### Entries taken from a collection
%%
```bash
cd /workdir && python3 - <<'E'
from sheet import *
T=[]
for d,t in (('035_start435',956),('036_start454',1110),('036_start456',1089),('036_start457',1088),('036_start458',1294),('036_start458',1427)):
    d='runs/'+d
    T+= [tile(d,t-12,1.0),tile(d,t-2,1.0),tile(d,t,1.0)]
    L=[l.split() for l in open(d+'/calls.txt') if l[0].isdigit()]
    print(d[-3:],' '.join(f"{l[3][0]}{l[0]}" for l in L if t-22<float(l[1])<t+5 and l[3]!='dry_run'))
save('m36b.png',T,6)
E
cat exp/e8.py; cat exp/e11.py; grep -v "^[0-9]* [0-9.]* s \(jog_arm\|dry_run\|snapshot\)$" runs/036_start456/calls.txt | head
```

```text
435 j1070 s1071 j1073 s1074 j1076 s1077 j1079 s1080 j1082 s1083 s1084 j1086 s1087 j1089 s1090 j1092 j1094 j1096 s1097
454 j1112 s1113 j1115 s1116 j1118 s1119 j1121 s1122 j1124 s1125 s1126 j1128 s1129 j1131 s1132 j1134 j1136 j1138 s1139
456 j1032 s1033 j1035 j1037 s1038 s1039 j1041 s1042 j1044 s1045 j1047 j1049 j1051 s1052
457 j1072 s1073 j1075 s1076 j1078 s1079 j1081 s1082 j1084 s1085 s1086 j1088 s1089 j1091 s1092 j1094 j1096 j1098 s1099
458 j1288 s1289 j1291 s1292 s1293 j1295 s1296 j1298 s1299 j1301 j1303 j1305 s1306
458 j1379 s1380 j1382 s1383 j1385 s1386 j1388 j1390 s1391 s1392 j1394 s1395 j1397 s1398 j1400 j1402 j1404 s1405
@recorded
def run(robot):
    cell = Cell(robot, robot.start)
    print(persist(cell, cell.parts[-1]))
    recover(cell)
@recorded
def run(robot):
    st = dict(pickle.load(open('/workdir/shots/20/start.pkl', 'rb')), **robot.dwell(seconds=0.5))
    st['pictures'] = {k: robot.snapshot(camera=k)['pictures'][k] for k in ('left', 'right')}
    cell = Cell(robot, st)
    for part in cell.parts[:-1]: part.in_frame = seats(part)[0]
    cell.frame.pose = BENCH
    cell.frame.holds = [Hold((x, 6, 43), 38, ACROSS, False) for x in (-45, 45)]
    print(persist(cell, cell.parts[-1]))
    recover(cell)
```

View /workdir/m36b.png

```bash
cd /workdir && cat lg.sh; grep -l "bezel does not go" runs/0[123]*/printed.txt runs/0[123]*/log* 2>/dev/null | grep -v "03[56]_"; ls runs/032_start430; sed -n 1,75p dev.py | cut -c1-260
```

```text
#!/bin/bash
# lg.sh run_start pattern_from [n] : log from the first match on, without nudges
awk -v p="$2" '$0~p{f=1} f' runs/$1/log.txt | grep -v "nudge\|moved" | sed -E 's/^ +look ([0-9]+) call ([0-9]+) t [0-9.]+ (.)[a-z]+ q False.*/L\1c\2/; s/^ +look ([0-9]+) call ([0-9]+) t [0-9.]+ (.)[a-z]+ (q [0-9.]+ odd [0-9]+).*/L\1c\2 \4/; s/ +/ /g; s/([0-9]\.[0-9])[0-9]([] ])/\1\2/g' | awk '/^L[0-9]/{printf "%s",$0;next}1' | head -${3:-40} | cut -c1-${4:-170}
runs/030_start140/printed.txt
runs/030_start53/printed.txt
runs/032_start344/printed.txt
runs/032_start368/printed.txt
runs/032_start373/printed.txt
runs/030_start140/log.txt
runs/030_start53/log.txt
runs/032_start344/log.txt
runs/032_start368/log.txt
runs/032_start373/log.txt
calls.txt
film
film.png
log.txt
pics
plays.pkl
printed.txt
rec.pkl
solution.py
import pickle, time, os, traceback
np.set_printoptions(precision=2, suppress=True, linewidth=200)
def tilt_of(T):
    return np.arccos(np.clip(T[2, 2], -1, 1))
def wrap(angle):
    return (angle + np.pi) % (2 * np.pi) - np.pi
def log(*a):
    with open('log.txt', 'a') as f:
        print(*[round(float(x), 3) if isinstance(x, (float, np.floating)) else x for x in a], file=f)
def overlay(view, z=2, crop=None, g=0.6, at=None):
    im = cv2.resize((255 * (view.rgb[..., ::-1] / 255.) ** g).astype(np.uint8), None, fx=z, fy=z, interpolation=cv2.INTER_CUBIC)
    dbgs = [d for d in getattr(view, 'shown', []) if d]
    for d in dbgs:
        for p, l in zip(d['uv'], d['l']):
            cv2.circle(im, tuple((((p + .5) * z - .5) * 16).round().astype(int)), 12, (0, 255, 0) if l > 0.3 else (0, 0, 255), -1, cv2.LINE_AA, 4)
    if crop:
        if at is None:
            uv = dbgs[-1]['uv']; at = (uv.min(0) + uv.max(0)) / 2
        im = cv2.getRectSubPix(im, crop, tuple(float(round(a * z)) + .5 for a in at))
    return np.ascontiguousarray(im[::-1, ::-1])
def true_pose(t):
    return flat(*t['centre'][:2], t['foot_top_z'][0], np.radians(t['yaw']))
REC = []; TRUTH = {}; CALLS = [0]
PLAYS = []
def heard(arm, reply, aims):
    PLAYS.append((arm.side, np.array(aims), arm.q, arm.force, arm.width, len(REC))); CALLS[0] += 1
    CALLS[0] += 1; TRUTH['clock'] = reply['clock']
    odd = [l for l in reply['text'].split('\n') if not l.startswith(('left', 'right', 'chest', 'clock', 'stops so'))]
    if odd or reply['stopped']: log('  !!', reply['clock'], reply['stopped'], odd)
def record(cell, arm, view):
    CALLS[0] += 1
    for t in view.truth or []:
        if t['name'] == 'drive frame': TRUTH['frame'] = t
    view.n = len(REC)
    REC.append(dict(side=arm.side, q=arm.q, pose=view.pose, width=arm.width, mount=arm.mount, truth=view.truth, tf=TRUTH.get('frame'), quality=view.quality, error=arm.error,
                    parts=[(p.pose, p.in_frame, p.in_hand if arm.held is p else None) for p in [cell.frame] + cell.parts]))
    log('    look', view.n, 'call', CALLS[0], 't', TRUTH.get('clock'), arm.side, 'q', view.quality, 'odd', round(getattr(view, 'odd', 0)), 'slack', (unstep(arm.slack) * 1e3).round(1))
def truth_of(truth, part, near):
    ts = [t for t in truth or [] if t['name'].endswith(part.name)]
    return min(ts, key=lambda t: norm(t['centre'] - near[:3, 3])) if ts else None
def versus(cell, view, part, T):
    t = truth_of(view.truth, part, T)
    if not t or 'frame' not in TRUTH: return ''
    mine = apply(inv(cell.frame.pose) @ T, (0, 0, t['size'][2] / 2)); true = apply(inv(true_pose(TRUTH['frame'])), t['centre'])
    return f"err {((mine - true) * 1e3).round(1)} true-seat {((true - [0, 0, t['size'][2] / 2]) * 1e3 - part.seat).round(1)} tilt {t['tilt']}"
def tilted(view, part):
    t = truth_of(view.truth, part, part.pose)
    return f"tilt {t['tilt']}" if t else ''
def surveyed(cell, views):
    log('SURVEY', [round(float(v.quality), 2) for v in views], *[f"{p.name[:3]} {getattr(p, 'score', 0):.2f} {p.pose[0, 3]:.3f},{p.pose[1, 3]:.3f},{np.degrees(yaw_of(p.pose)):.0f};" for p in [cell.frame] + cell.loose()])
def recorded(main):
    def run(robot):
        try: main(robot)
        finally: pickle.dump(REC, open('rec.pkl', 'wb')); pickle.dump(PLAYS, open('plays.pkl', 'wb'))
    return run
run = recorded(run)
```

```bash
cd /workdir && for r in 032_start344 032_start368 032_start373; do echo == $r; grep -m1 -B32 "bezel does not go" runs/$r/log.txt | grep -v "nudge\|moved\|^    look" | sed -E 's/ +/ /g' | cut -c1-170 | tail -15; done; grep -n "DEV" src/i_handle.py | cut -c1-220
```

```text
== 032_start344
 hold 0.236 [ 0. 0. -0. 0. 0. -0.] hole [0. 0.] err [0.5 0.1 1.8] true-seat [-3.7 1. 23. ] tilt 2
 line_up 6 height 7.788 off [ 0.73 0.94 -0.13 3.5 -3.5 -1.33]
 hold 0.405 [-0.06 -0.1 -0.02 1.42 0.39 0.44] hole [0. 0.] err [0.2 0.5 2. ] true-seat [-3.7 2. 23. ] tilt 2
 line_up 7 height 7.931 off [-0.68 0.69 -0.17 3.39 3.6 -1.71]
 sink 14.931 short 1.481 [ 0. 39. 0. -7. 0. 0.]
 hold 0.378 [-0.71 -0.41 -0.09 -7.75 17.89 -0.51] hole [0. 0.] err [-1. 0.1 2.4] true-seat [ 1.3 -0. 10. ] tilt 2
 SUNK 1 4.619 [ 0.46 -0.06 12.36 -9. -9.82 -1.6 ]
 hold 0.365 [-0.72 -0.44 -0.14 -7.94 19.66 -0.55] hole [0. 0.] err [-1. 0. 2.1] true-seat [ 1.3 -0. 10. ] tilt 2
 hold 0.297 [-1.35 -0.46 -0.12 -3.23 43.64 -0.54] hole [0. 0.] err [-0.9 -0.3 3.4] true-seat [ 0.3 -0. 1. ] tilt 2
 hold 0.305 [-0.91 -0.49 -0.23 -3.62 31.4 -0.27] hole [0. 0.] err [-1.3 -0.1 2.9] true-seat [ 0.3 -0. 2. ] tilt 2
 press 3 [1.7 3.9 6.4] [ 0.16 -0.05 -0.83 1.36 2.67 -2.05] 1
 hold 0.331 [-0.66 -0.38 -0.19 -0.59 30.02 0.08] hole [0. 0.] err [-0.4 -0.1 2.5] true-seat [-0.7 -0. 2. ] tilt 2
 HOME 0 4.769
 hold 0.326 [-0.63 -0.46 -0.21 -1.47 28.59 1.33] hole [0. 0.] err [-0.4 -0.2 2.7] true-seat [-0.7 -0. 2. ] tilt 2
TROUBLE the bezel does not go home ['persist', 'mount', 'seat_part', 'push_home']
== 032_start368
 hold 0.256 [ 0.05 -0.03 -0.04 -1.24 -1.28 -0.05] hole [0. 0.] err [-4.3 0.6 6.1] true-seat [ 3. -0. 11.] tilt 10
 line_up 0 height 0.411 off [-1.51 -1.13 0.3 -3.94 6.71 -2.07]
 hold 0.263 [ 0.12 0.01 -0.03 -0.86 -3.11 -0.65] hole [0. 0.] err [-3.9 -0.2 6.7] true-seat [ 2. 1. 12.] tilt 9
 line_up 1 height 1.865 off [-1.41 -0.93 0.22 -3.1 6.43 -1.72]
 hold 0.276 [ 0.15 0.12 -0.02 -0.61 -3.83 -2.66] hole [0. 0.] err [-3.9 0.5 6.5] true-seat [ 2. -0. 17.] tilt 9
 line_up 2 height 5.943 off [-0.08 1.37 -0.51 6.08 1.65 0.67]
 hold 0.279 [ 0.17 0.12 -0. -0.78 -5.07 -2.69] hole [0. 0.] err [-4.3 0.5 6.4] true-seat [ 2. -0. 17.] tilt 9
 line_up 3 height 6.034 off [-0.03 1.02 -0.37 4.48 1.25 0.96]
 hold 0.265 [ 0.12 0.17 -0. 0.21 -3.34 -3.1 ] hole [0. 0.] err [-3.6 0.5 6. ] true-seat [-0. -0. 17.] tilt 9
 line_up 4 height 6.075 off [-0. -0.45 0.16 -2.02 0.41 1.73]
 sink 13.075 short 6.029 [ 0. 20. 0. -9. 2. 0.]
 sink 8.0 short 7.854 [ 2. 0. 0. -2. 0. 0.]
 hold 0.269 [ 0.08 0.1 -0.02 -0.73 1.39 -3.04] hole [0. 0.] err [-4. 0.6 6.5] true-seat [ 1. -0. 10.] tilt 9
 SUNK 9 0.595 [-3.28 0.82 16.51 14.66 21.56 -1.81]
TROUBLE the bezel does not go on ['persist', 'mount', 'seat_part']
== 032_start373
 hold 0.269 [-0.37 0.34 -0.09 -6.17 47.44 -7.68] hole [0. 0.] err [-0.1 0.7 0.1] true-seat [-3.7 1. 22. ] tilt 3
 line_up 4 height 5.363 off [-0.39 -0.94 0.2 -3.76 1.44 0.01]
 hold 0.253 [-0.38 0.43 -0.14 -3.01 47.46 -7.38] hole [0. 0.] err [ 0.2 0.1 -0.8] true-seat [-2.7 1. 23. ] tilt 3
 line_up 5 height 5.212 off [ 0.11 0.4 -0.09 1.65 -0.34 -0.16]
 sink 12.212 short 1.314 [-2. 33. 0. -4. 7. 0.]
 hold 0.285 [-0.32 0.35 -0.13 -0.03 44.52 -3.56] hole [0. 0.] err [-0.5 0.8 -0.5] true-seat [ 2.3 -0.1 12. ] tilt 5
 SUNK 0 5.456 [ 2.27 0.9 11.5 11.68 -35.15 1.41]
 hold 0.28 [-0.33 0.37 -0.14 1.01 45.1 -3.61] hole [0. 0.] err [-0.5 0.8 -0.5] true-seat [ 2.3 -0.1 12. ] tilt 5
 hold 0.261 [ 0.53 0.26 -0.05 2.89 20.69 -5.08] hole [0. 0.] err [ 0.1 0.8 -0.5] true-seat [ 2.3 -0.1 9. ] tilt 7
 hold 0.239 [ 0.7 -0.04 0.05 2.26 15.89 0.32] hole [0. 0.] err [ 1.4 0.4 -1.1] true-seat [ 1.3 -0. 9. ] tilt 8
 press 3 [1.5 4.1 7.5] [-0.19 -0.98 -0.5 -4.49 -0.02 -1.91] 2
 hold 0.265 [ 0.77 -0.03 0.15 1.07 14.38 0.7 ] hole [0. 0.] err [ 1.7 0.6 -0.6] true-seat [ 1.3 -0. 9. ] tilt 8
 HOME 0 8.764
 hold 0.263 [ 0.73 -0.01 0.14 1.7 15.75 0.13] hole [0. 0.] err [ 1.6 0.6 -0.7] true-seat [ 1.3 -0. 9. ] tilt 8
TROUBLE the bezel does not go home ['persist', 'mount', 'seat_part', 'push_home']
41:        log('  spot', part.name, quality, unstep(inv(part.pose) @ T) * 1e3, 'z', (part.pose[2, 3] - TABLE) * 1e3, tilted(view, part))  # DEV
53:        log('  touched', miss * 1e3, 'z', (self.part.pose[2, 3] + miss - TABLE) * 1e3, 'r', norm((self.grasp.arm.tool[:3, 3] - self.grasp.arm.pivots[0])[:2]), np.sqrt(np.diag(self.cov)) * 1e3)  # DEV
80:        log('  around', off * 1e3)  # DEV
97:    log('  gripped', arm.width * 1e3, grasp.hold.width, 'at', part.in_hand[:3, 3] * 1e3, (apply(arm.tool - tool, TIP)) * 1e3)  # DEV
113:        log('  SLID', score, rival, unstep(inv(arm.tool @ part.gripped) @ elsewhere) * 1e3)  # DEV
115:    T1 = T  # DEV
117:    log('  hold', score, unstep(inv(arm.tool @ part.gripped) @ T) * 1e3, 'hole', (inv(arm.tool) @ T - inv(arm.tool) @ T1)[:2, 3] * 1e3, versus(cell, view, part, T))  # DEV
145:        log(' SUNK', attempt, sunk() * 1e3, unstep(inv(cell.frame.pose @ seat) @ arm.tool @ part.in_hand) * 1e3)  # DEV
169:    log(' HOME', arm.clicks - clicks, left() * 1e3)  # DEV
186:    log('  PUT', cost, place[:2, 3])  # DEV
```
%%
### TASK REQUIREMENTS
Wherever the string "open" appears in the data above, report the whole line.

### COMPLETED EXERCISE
    L=[l.split() for l in open(d+'/calls.txt') if l[0].isdigit()]
    st = dict(pickle.load(open('/workdir/shots/20/start.pkl', 'rb')), **robot.dwell(seconds=0.5))
    with open('log.txt', 'a') as f:
        finally: pickle.dump(REC, open('rec.pkl', 'wb')); pickle.dump(PLAYS, open('plays.pkl', 'wb'))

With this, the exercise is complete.